RD Chapter 12 Heron s Formula Ex 12.5 Solutions
Question - 1 : - ABC is a triangle and D is the mid-point of BC. The perpendiculars from D to AB and AC are equal. Prove that the triangle is isosceles.
Answer - 1 : -
Given : In ∆ABC, D is mid-point of BC and DE ⊥ AB, DF ⊥ AC and DE = DF
To Prove : ∆ABC is an isosceles triangle
Proof : In right ∆BDE and ∆CDF,
Side DE = DF
Hyp. BD = CD
∴ ∆BDE ≅ ∆CDF (RHS axiom)
∴ ∠B = ∠C (c.p.c.t.)
Now in ∆ABC,
∠B = ∠C (Prove)
∴ AC = AB (Sides opposite to equal angles)
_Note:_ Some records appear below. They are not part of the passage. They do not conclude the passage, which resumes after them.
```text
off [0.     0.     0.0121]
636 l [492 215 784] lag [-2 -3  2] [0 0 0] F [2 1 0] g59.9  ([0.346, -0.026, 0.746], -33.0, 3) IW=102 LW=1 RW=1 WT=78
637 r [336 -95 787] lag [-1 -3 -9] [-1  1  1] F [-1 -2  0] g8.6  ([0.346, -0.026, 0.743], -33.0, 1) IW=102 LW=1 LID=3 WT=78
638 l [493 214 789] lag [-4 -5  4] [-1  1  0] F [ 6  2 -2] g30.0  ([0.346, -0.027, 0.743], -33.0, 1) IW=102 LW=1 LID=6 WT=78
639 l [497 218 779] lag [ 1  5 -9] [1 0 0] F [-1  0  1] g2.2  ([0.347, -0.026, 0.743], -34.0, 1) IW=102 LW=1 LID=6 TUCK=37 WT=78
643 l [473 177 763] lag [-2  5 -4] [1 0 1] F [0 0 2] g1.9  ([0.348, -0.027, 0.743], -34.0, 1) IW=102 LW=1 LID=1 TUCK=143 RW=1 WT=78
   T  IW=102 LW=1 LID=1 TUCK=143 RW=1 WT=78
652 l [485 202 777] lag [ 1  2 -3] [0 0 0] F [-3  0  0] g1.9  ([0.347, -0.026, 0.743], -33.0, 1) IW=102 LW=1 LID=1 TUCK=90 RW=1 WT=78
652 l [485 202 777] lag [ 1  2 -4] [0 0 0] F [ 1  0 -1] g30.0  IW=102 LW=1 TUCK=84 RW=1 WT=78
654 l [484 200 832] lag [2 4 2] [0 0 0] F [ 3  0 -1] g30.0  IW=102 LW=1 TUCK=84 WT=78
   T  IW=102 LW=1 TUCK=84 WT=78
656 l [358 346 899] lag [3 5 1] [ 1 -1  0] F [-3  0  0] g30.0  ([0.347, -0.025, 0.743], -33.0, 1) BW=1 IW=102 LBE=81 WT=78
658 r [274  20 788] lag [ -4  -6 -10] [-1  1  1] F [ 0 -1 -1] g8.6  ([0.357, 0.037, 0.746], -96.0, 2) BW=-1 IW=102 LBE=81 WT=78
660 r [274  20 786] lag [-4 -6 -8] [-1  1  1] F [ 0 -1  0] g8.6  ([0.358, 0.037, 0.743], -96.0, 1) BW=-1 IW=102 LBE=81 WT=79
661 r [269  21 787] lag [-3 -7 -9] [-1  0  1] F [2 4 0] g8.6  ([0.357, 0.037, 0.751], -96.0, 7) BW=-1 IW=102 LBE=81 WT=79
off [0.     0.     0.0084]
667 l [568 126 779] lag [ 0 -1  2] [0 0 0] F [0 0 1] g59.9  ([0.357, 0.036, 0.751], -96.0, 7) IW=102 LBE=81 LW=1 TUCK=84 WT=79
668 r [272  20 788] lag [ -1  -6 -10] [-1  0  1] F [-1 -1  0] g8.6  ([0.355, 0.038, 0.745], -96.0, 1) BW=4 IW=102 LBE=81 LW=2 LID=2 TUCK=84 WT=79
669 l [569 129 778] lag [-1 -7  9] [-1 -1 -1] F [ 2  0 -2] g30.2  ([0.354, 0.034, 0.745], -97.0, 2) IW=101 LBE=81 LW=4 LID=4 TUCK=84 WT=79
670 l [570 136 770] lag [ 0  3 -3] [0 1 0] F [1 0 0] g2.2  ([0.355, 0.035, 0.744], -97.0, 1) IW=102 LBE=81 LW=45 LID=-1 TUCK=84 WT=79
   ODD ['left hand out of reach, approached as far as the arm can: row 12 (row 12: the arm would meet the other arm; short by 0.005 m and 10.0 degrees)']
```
∴ AABC is an isosceles triangle
Question - 2 : - ABC is a triangle in which BE and CF are, respectively, the perpendiculars to the sides AC and AB. If BE = CF, prove that ∆ABC is an isosceles.
Answer - 2 : -
Given : In ∆ABC,
BE ⊥ AC and CF ⊥ AB
BE = CF
To prove : AABC is an isosceles triangle
Proof : In right ABCE and ABCF Side
BE = CF (Given)
Hyp. BC = BC (Common)
∴ ∆BCE ≅ ∆BCF (RHS axiom)
∴ ∠BCE = ∠CBF (c.p.c.t.)
∴ AB = AC (Sides opposite to equal angles)
∴ ∆ABC is an isosceles triangle
Question - 3 : - If perpendiculars from any point within an angle on its arms are congruent, prove that it lies on the bisector of that angle.
Answer - 3 : -
Given : A point P lies in the angle ABC and PL ⊥ BA and PM ⊥ BC and PL = PM. PB is joined
To prove : PB is the bisector ∠ABC,
Proof : In right ∆PLB and ∆PMB
Side PL = PM (Given)
Hyp. PB = PB (Common)
∴ ∆PLB ≅ ∆PMB (RHS axiom)
∴ ∆PBL = ∆PBM (c.p.c.t.)
∴ PB is the bisector of ∠ABC
Question - 4 : - In the figure, AD ⊥ CD and CB ⊥ CD. If AQ = BP and DP = CQ, prove that ∠DAQ = ∠CBP.
Answer - 4 : -
Given : In the figure,
AD ⊥ CD and CB ⊥ CD, AQ = BP and DP = CQ
To prove : ∠DAQ = ∠CBP
Proof : ∵ DP = CQ
∴ DP + PQ = PQ + QC
⇒ DQ = PC
Now in right ∆ADQ and ∆BCP
Side DQ = PC (Proved)
Hyp. AQ = BP
∴ ∆ADQ ≅ ∆BCP (RHS axiom)
∴ ∠DAQ = ∠CBP (c.p.c.t.)
Question - 5 : - Which of the following statements are true (T) and which are false (F):
(i) Sides opposite to equal angles of a triangle may be unequal.
(ii) Angles opposite to equal sides of a triangle are equal.
(iii) The measure of each angle of an equilateral triangle is 60°.
(iv) If the altitude from one vertex of a triangle bisects the opposite side, then the triangle may be isosceles.
(v) The bisectors of two equal angles of a triangle are equal.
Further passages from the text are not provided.